Heart, Beating in the Dark – New Version
- Year
- 2005
- Original title
- Yamiutsu Shinzo
- Japanese title
- 闇打つ心臓
- Director
- Cast
- Running time
- 104 minutes
- Published
- 23 June 2006
by Tom Mes
Why Shunichi Nagasaki has never known wider international acclaim is at once a mystery and perfectly understandable. In his ability to probe the darkest recesses of our most human hearts, he is the equal of any filmmaker - perhaps even any artist - active today. So good is he, in fact, that he makes it seem stupendously easy to deliver the kind of insights he does: one is never shocked when coming out of a Nagasaki film, not because his films are uninteresting but because he doesn't need to underline his point. As a chronicler of the most painful side effects of human relationships he is in no way inferior to an Alejandro Gonzales Inarritu and certainly superior to a Paul Thomas Anderson. But since his films are rarely three hours in length, don't feature dogfights, tattooed criminals, and sobbing superstars, and aren't told as cleverly interweaving, multi-vignetted, Altman-esque narratives, he goes unnoticed by the international film establishment.
Though he regularly dabbles in genre - he has horror, film noir, and biker movies to his name - Nagasaki has also never been embraced in cult film circles, ironically for the very same reason: he treats genre with the same laidback virtuosity as the drama. When lined up alongside such colleagues as Kiyoshi Kurosawa, Takashi Miike, and Sogo Ishii, in the eyes of a programmer for a fantastic film festival or a DVD distributor relying on shocks and flash as marketing tools, Nagasaki will seem too subdued, too reluctant to wholeheartedly embrace genre. To them he will seem neither fish nor flesh. But if the film world were to apply the kind of criteria that culinary critics employ, Nagasaki would have long been in the three-star category, praised for the rare and subtle refinement of his cooking.
Heart, Beating in the Dark - New Version is unlikely to bring any change to the situation. It is the most challenging film to come out of Japan this year. Too challenging perhaps for any red carpet event (though much respect goes to the Rotterdam Film Festival, which had the balls to show it to a crowd of tuxedoed businessmen during its gala opening in early 2006, the year it paid tribute to the director with a thirteen-film retrospective). It is also not a genre film, even though it plays with motifs of ghosts and parallel dimensions. What haunt its four main characters are the deeds of the past and the prospects of the future. Indeed, the entire film is imprinted with these contemplations, which occupy the writer/director as much as his characters.
Let's step back twenty-five years in time. After a prolonged, even protracted, stay in hospital as a result of a serious accident on the set of his biker film The Lonely Hearts Club Band in September, Shunichi Nagasaki returns to filmmaking a changed man. Abandoning his old attempts at imitating the action films of the 1960 and 70s that influenced his choice of career, he makes a series of quickly made medium-length films in which he reflects on his position as a filmmaker who has outgrown a kind of cinematic adolescence and who realises he has no option but to move forward into an uncertain maturity. The main creation of this period - before returning to, and drastically transforming, his unfinished biker movie - is a 75-minute film shot on 8mm, about a couple that take it on the lam after the murdering their child. Considered by some as one of the best Japanese films of its decade, Heart, Beating in the Dark (1982) is brooding, sweaty, claustrophobic, and experimental, its protagonists' predicament a reflection of the insecurities about the future that its director was then feeling. Along with Lonely Hearts Club, it witnessed the definitive arrival of one of the main voices of the 8mm movement that transformed Japanese cinema in the late 70s / early 80s. As such, yes, it is without doubt among the most important films of its decade.

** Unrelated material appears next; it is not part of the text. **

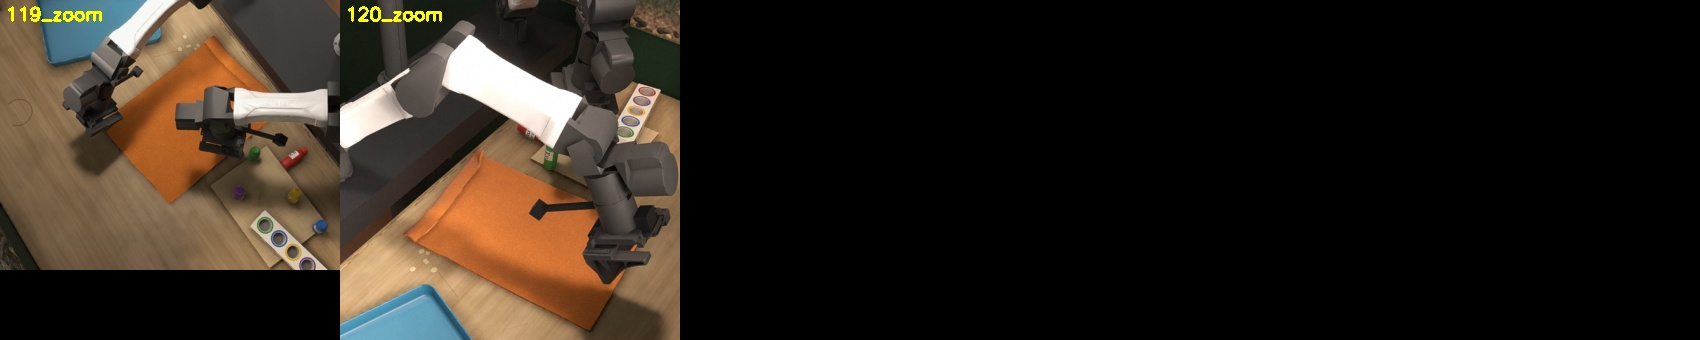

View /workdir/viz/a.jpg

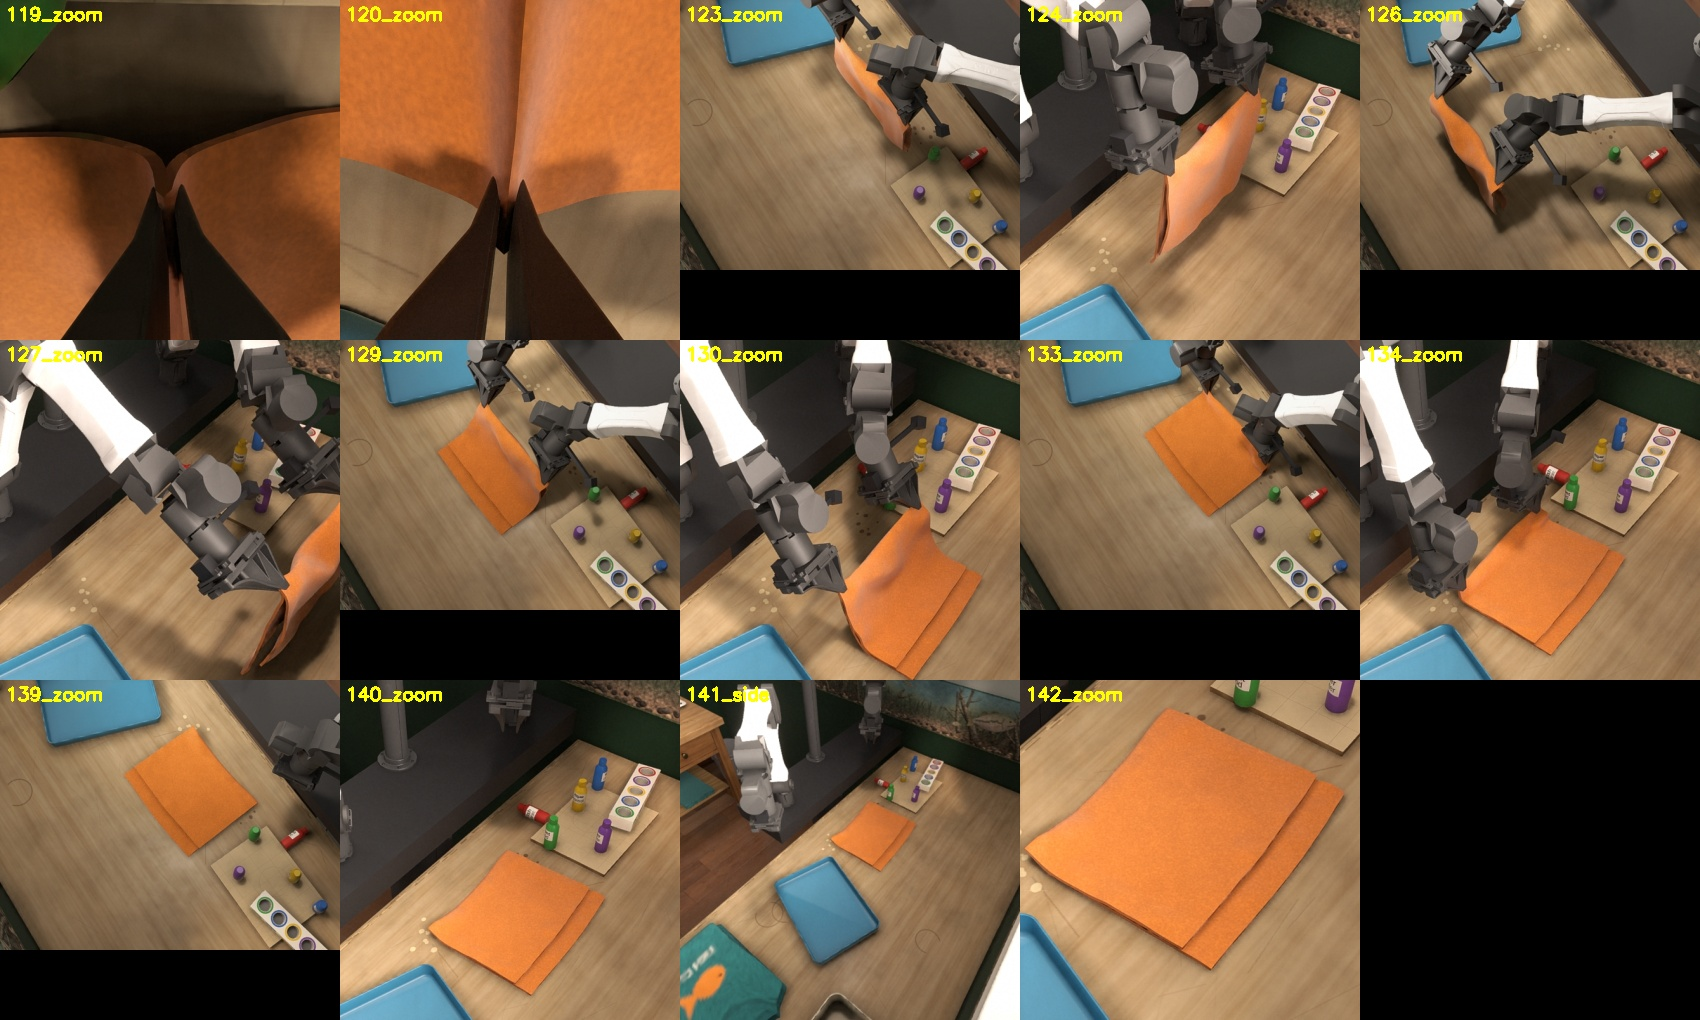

This new version is neither a remake nor a sequel. It is both those things, and at the same time it is also a documentary, a portrait of the consequences of passing time, and an occasionally very funny reflection on what the hell the point is of all this filmmaking business anyway. Shigeru Muroi and Takashi Naito, back then young hopefuls willing to take chances, now among the most established and recognisable actors in Japan, return to play the roles they assumed in the 1982 film, each of their characters having gone their own way. Alongside, another young couple (Honda and the ever-brilliant Eguchi) find themselves in the exact same situation as their older counterparts 25 years earlier. Their paths cross, an opportunity arises: for the elder two to redeem part of their own lives, for the younger couple to find a helping hand in their darkest hour.
Though it sounds like a straightforward enough story, Nagasaki also seizes his opportunity. To deconstruct, to look back, to contemplate. The result is not flashy, not headline-grabbing. But its audacity is unmatched. Its greatness perhaps also.